By Bryan Fulwider
I don’t consider myself a paragon of virtue or sensitivity. But I have spent a lot of time with hurting people. You can’t tally up 33 years of working as a congregational pastor without encountering an amazing amount of pain.
And you don’t need extraordinary powers of observation to develop a fair idea of how people will respond when they’re hit with life-altering news.
President Donald J. Trump’s July 26 tweet declaring that “the United States Government will not accept or allow … Transgender individuals to serve in any capacity in the U.S. Military” hit me like the kick of a mule. His pronouncement didn’t impact me — well, not directly — but I knew there would be extreme pain for thousands of transgender service personnel.

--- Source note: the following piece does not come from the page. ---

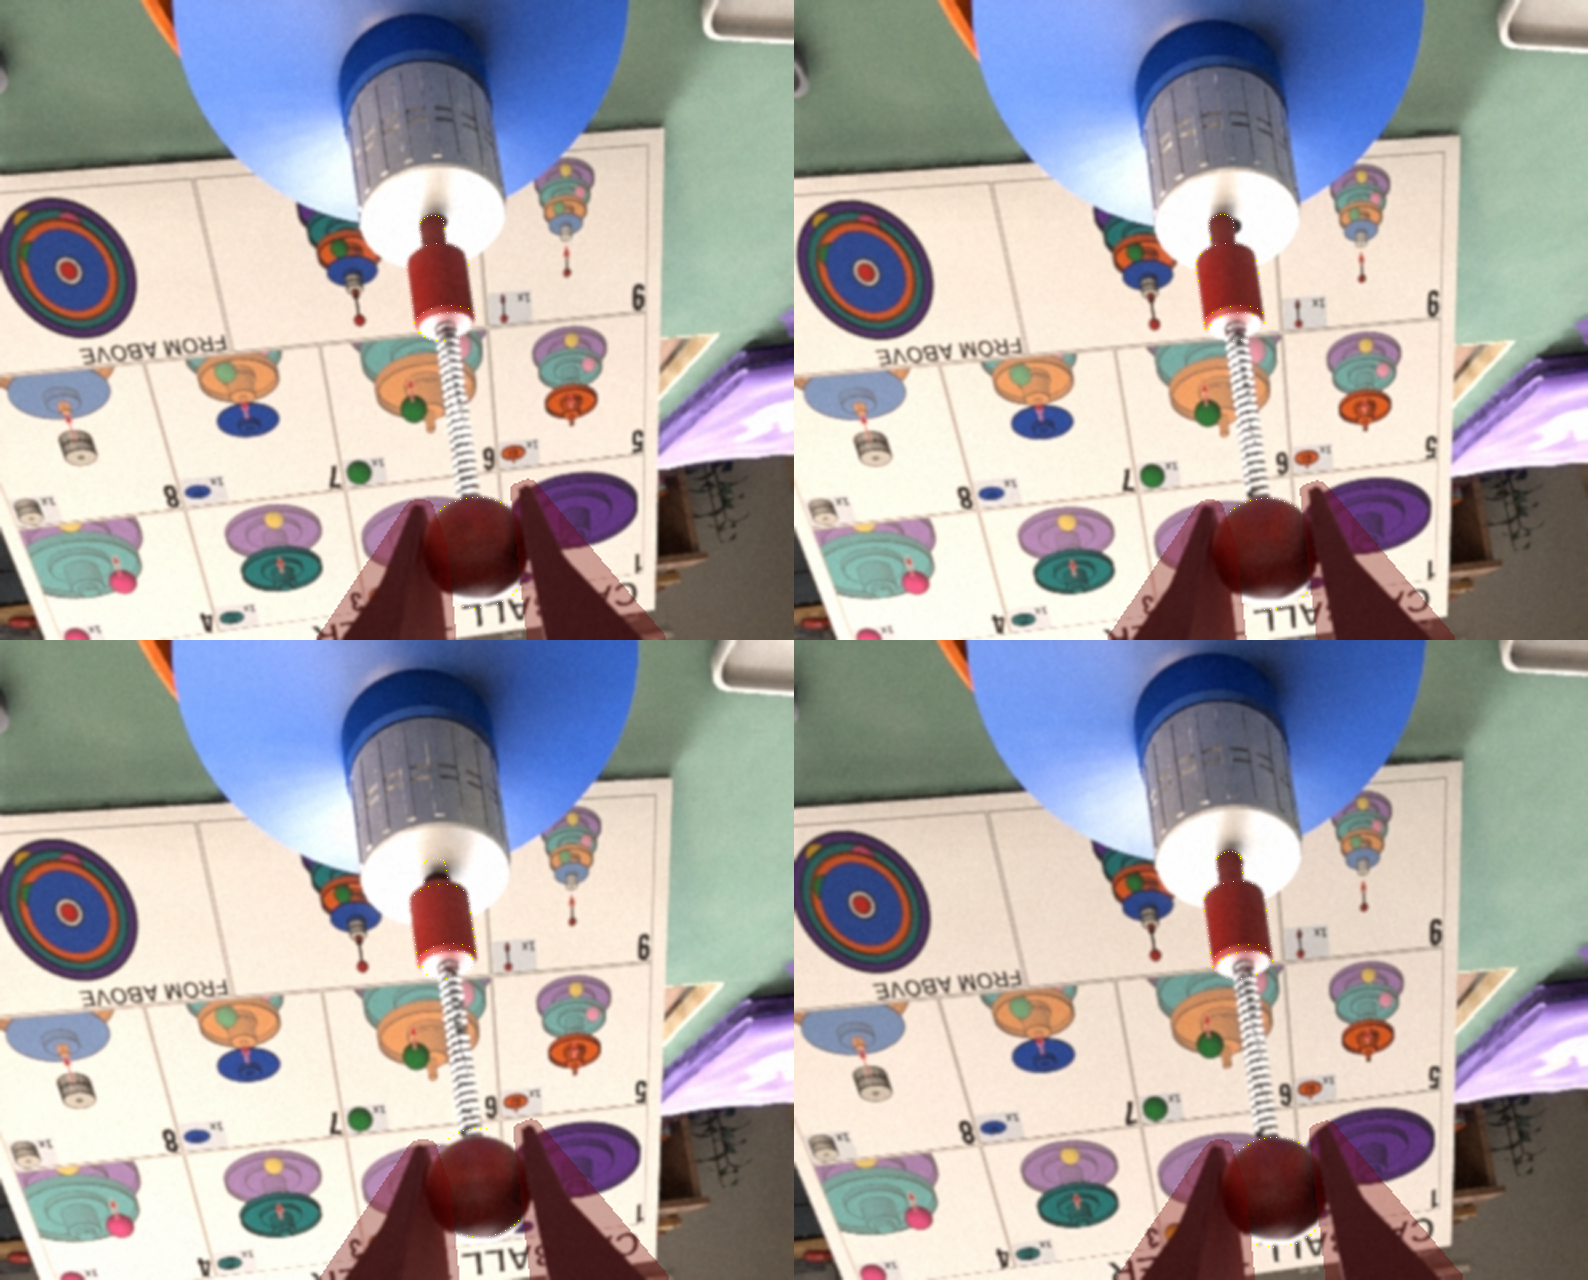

A transgender person experiences a unique set of hurdles and heartbreaks. Unsought, but part of the terrain in the transgender identity and experience. And though some onlookers have difficulty grasping the reality, transgender folks, being human — like the rest of us — have the same emotions of love, anger, sorrow and bitter disappointment. They shed tears. They bleed and suffer.
Their love of country leads them to risk their lives in its service, and when their commander-in-chief declares each of them to be persona non grata, as far as the military is concerned, it cuts to the core.
Indescribable pain. Additionally, there’s panic over how they’ll survive when their relatively meager paychecks cease.
Will their exit from the military be declared honorable? Will they be entitled to veterans benefits? Will they get any credit for the time they agreed to serve their nation but won’t be allowed to serve? Will they have to surrender awards they’ve received because of meritorious service?
So many questions. So much pain. So impersonal. “Fired by tweet!” Disrespectful and cruel.
On reflection, Trump’s actions do greatly affect me and every citizen of the United States. His actions, more than those of any other, determine how people around the world will view our nation. “All men are created equal … endowed by their Creator with certain unalienable rights … among these are Life, Liberty and the Pursuit of Happiness.”
The U.S. president should be the greatest promoter and protector of our unique brand, which is, after all, what makes America truly great. When the president or any other leader fails in that mission, we the governed must withhold our consent. We must make our displeasure known.
Some will argue that Trump’s tweet was merely a trial balloon. But that makes it no less reprehensible. No Americans deserve to be subjected to such emotional cruelty — particularly by the commander-in-chief for whom they would honorably and willingly lay down their life.
The Rev. Bryan Fulwider is one of The Three Wise Guys on the radio program Friends Talking Faith and chair of of the Executive Committee of the Interfaith Council of Central Florida.